Vaccine policy in the U.S. is entering uncharted territory
Experts warn that an upheaval of past practices may hurt public health
Vaccines are facing new challenges from an unexpected quarter: the people who set vaccine policy for the United States.
Many people have never heard of the Advisory Committee on Immunization Practices, but its work keeps preventable diseases, from polio to measles to COVID-19, in check. The committee decides which population groups should get certain vaccines. Those decisions then determine which vaccines Medicare and Medicaid, and by extension private insurance, will cover. ACIP also determines which vaccines will be provided for free through the
Vaccines for Children Program.
I’ve reported on ACIP meetings for years. Normally ACIP weighs reams of data, evaluating efficacy and risk versus benefit, before making its recommendations. The head of the Centers for Disease Control and Prevention then has the final say.
But from the opening moments of the
June 25 and
June 26 ACIP meeting, it was clear that this was not business as usual. Instead, debunked science, an apparent nonchalance about preventable deaths and confusion over basic testing procedures often took center stage.
Among other moves, the committee scrapped votes on expanding access to important vaccines, announced plans to reevaluate the childhood vaccine schedule and said established vaccines, including the hepatitis B shot for newborns, will be reviewed every seven years. The committee also resurfaced many long-debunked anti-vaccine talking points. Three of the committee’s five votes concerned a vaccine ingredient that has not been in childhood vaccines for two decades.
Some medical and
pharmacists’ organizations have pledged not to follow some of the Trump administration’s vaccine policies. Among them is the American Academy of Pediatrics, a long-time collaborator of ACIP in setting vaccination schedules for children and adolescents. The group boycotted the meeting because it views the current committee as “illegitimate” and plans to publish its own childhood vaccine schedule.

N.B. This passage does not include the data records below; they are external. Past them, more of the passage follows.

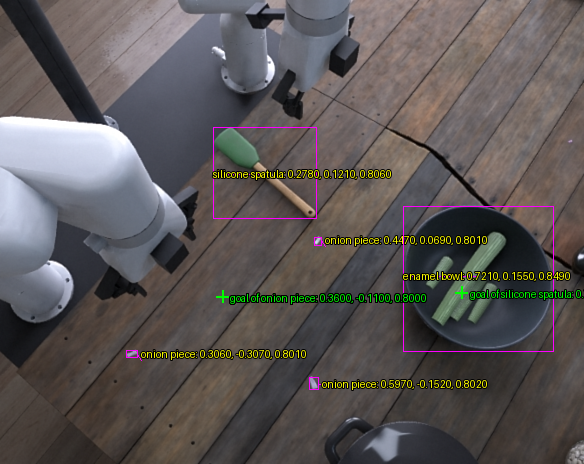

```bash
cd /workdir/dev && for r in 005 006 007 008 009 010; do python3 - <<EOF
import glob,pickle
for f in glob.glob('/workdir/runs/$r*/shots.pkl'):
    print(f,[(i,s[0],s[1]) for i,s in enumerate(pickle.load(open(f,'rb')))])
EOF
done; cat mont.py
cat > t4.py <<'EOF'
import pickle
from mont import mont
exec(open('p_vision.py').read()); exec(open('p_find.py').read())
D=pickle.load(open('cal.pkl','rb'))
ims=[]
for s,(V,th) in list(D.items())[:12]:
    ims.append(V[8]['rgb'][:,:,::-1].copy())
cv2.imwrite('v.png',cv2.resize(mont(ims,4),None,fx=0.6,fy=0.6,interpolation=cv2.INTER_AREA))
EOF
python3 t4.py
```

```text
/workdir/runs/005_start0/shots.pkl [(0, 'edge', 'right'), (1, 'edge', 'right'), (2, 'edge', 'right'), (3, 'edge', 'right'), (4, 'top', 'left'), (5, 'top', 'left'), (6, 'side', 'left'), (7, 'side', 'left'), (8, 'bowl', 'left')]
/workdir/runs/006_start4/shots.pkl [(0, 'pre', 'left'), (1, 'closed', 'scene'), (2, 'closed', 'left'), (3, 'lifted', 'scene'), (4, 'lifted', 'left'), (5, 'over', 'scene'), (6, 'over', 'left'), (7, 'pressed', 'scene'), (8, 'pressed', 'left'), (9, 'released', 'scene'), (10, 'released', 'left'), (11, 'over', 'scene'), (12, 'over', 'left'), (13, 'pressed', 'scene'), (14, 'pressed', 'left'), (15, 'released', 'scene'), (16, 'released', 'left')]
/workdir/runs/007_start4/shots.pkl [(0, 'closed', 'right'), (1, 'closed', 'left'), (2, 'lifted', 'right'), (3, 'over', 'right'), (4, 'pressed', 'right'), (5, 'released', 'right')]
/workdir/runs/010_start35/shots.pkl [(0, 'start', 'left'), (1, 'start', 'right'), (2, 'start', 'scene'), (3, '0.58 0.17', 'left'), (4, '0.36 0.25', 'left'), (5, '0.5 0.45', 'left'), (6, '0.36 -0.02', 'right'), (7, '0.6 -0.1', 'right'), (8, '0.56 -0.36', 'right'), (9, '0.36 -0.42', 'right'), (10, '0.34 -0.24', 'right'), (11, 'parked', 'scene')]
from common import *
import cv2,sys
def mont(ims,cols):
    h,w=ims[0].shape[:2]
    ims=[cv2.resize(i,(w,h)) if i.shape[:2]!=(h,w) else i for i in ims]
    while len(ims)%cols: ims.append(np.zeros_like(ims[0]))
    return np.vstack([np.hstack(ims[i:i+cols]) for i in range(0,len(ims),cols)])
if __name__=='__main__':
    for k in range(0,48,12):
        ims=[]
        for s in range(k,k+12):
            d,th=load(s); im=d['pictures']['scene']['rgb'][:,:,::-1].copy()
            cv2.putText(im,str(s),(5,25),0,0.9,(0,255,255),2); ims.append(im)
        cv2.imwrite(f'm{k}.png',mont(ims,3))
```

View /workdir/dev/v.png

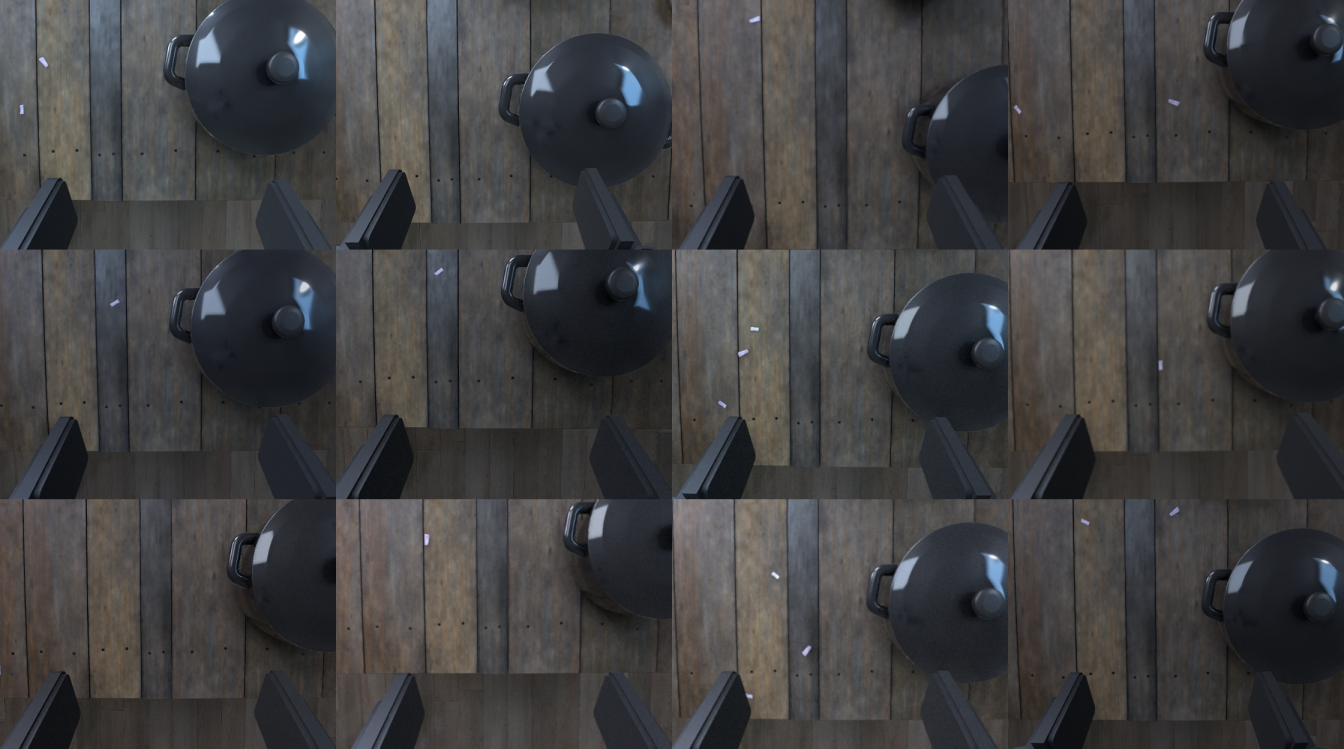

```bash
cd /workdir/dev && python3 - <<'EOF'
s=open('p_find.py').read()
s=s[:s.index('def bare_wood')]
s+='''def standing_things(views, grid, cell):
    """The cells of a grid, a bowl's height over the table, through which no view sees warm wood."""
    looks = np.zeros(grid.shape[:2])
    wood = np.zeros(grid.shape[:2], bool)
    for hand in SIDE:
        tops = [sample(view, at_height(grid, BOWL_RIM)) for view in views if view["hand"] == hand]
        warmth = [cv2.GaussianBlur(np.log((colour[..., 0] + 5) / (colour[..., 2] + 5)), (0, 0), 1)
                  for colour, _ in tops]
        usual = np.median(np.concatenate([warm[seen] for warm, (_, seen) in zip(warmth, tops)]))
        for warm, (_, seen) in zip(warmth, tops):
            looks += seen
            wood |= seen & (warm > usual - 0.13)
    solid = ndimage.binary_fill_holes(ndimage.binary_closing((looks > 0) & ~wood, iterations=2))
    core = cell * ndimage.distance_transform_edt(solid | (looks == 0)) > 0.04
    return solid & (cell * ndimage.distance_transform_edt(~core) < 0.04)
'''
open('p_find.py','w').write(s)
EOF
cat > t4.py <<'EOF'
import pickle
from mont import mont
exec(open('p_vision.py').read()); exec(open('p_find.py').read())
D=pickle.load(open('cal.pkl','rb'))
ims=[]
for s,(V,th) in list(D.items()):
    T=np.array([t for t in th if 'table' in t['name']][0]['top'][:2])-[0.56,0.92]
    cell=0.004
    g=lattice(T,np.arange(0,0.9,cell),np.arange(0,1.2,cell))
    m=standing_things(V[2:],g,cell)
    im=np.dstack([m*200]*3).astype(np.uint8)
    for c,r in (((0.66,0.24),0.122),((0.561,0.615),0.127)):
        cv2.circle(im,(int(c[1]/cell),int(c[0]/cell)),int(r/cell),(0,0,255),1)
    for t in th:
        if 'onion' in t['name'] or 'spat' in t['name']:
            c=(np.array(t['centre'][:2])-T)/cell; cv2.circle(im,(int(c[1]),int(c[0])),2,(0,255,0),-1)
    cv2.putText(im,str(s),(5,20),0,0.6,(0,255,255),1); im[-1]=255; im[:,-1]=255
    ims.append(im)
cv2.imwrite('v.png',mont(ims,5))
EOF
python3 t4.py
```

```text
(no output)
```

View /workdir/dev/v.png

“Some media outlets have been very harsh on the new members of this committee, issuing false accusations and making concerted efforts to put scientists in either a pro- or anti-vaccine box,” committee chair Martin Kulldorff, a biostatistician at Hillsdale College who is based at the Washington, D.C., campus, said during his opening remarks. “Such labels undermine critical scientific inquiry, and it further feeds the flames of vaccine hesitancy.” In contrast, Kulldorff had previously coauthored a controversial call to
build immunity to COVID-19 through natural infection.
All of this is unprecedented for ACIP, and public health experts now worry that instead of boosting confidence and protecting health, just the opposite will happen.
“I am very concerned that we are going to lose policies and recommendations that save babies, infants, children and adults,” says Chari Cohen, a public health scientist and president of the nonprofit Hepatitis B Foundation.